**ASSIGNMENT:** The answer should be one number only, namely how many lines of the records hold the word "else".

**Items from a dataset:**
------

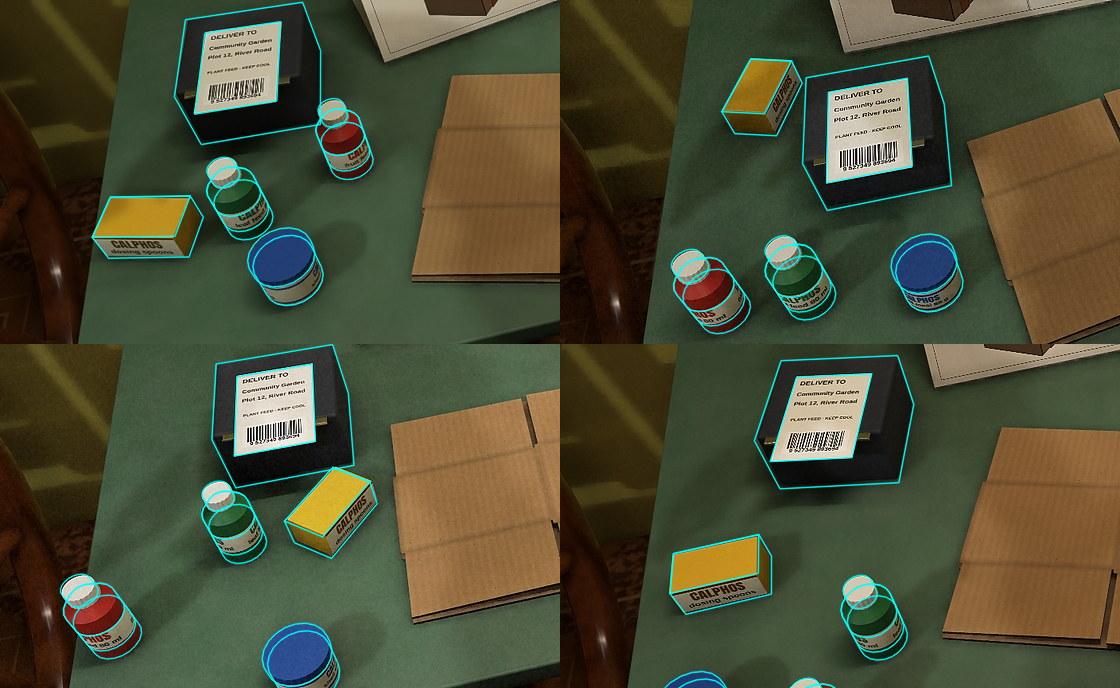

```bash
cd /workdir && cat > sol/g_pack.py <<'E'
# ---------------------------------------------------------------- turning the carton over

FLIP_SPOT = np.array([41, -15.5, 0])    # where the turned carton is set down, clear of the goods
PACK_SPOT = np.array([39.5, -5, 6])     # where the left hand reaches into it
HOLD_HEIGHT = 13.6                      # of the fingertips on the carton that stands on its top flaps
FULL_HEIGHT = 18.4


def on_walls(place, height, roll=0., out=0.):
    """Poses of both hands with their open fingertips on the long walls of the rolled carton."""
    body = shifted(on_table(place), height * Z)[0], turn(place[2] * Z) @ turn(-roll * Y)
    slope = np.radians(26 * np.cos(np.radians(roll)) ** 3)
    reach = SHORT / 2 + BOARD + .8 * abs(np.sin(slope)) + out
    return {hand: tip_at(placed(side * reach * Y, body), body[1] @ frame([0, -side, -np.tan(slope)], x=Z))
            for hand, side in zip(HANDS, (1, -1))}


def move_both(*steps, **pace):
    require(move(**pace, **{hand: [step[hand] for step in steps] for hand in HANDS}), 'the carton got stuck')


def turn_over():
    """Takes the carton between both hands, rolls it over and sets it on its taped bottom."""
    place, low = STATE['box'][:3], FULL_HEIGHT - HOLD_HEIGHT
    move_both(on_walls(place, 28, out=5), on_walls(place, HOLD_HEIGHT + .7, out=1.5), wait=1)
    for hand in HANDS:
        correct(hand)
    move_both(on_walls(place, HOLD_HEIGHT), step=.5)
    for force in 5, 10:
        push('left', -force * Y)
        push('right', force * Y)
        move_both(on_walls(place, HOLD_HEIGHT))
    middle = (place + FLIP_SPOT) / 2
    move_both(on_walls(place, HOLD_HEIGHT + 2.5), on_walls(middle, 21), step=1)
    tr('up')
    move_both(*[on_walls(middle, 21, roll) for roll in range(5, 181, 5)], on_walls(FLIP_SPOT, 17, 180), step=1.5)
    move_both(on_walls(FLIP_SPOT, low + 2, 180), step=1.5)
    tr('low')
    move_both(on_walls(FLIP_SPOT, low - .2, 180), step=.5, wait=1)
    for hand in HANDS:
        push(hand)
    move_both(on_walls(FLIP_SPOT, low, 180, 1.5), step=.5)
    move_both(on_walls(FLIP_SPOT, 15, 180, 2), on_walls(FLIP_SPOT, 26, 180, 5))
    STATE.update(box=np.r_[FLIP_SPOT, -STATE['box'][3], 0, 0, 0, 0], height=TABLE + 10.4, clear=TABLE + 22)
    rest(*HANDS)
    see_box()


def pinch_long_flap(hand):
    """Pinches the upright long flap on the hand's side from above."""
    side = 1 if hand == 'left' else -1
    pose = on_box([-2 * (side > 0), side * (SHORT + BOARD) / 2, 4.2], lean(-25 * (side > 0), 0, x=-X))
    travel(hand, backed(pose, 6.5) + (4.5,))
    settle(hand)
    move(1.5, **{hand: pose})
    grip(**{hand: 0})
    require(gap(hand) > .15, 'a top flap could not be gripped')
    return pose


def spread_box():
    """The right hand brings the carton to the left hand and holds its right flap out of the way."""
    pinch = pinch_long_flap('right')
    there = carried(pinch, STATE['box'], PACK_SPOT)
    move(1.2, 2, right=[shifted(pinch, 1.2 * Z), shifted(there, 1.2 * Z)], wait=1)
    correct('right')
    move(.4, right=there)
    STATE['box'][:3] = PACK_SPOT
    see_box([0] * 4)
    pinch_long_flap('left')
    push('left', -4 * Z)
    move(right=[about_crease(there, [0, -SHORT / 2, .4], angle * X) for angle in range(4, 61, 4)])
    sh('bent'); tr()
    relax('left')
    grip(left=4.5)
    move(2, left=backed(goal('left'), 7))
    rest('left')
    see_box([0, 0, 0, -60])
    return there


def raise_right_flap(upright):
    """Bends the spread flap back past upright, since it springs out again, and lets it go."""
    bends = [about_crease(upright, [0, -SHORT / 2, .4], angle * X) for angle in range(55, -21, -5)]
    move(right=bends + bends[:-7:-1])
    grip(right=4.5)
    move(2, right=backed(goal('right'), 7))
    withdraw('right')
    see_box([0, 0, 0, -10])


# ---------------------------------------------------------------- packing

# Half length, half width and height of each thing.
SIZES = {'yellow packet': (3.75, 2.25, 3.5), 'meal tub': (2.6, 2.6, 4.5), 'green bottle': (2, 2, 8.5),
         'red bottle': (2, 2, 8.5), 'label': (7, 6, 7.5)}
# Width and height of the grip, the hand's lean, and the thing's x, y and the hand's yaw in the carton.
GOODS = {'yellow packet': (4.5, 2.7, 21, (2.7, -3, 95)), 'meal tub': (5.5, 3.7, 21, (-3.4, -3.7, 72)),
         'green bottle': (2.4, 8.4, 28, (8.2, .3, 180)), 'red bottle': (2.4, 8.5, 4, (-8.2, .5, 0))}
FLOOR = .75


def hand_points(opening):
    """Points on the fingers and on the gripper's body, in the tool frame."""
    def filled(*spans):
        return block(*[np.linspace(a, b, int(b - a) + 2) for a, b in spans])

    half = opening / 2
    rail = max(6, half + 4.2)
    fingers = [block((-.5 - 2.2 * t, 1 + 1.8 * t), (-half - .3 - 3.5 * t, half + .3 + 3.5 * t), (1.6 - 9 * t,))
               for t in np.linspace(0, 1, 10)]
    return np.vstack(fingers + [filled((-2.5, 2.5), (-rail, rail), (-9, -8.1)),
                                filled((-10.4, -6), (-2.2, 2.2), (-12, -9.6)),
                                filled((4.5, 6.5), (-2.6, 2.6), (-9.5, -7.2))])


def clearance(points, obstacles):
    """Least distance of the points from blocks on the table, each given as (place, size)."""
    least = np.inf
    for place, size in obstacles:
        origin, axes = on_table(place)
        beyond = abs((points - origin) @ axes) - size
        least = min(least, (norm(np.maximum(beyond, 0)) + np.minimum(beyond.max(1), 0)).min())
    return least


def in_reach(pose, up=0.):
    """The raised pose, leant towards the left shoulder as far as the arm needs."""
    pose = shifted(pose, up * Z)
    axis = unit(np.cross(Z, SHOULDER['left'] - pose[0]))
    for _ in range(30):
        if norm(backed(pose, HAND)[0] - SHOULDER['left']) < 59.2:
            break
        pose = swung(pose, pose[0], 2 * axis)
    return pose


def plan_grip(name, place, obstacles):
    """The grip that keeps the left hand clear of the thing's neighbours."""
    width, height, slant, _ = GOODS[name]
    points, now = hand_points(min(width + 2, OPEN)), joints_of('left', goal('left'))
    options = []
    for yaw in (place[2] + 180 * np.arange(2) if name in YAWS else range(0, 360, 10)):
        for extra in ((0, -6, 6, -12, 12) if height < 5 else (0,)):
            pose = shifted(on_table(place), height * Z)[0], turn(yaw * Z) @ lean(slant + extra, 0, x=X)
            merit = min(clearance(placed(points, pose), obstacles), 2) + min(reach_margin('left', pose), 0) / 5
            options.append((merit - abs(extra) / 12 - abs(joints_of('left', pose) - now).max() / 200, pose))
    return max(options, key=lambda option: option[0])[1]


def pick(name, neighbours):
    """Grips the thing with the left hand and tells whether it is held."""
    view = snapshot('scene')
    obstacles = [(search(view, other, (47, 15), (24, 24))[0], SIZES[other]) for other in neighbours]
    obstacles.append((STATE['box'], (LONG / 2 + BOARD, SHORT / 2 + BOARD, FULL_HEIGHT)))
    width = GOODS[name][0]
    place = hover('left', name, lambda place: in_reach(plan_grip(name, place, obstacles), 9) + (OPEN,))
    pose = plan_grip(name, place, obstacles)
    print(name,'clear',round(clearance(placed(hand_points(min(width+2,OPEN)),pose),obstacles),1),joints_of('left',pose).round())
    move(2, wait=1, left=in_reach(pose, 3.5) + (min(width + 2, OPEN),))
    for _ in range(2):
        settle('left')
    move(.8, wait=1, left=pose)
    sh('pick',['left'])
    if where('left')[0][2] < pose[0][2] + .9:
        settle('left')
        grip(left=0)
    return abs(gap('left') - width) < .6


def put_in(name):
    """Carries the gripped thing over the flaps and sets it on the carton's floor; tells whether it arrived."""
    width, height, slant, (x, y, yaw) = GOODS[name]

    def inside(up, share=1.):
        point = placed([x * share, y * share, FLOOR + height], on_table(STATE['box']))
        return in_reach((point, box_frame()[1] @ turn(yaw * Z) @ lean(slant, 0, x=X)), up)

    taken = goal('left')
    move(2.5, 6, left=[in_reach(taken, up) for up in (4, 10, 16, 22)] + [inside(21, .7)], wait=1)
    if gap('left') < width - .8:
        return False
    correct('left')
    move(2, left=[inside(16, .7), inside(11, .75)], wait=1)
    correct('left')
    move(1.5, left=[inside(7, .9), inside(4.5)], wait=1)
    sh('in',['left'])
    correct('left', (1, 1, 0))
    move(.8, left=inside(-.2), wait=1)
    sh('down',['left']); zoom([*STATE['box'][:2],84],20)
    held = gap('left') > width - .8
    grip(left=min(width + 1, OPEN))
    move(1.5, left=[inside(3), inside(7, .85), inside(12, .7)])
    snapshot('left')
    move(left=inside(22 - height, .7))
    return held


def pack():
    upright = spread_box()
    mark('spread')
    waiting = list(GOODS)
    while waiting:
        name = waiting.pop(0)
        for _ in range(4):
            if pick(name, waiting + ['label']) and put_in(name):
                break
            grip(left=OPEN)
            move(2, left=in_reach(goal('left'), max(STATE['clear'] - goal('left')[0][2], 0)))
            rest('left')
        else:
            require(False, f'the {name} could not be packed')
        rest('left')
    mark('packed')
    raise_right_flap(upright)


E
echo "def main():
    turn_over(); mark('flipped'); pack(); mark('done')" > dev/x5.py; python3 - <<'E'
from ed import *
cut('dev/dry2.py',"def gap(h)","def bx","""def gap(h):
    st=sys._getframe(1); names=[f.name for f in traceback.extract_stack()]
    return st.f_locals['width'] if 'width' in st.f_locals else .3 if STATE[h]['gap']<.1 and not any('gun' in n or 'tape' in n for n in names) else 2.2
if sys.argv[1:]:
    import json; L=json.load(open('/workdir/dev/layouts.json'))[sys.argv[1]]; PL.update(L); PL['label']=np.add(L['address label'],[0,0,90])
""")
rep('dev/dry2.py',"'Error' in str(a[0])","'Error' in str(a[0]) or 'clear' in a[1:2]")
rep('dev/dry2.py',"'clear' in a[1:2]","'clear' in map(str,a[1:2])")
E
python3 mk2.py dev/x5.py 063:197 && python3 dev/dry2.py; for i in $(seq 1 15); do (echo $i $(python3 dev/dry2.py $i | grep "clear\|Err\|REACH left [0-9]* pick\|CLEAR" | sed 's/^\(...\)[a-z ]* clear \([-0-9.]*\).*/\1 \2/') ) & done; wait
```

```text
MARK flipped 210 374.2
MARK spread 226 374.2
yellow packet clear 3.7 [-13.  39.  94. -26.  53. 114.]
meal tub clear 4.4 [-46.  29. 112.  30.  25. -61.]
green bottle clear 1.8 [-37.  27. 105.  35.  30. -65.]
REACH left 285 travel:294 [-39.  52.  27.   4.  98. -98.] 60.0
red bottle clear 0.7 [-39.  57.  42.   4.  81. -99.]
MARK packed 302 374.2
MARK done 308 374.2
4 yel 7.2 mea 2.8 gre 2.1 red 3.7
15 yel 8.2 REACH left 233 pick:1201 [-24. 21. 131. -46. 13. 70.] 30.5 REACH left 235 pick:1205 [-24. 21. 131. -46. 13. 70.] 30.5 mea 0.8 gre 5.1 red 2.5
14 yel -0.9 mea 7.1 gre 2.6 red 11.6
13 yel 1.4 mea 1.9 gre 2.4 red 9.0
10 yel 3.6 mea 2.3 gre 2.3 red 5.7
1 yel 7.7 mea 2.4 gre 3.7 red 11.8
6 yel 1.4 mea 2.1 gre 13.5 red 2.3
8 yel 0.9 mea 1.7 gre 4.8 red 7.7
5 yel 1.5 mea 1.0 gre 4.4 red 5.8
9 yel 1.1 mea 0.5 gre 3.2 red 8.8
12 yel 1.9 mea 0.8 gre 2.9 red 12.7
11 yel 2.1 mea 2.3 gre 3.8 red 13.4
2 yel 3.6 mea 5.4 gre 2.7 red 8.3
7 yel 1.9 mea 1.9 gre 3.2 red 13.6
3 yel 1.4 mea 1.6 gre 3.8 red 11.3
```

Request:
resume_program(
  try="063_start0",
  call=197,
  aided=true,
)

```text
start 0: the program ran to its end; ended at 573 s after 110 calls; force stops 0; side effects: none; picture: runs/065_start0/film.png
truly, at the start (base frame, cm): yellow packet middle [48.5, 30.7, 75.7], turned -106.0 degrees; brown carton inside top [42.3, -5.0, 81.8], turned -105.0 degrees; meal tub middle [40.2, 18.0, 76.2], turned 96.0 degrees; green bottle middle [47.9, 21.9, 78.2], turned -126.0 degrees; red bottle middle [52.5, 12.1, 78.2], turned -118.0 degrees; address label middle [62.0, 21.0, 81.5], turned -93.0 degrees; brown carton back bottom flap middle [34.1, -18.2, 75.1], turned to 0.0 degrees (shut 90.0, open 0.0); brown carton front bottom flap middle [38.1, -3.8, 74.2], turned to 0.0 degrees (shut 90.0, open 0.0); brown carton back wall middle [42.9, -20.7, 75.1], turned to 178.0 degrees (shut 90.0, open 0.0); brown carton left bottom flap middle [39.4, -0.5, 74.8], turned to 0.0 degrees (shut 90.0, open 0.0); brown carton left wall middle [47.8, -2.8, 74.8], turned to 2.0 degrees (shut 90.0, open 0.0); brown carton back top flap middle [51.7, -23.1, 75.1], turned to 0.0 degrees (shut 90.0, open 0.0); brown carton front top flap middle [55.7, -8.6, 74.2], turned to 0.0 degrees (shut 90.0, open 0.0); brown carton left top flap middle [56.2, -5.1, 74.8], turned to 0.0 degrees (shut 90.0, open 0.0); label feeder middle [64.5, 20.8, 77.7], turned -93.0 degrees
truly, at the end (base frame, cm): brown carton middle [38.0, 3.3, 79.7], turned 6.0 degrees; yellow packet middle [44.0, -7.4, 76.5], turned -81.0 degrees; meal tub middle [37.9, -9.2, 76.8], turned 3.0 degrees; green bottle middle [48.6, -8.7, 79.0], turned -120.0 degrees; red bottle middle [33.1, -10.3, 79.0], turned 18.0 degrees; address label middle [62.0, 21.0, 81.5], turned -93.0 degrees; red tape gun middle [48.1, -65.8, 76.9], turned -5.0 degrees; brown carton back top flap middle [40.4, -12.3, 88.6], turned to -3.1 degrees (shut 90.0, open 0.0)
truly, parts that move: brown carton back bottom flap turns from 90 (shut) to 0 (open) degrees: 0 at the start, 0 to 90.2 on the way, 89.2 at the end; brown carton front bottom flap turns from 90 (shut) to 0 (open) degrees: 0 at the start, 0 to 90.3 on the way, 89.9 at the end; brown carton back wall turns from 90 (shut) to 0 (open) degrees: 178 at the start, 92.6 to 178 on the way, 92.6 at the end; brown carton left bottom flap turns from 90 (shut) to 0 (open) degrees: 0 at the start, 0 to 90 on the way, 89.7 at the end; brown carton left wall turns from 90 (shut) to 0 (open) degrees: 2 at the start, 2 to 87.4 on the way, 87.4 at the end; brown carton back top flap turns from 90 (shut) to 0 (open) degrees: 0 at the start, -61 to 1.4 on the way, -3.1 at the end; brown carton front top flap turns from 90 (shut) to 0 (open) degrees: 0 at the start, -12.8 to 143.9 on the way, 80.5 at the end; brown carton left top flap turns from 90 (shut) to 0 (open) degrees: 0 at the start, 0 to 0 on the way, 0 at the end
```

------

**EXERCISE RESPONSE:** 5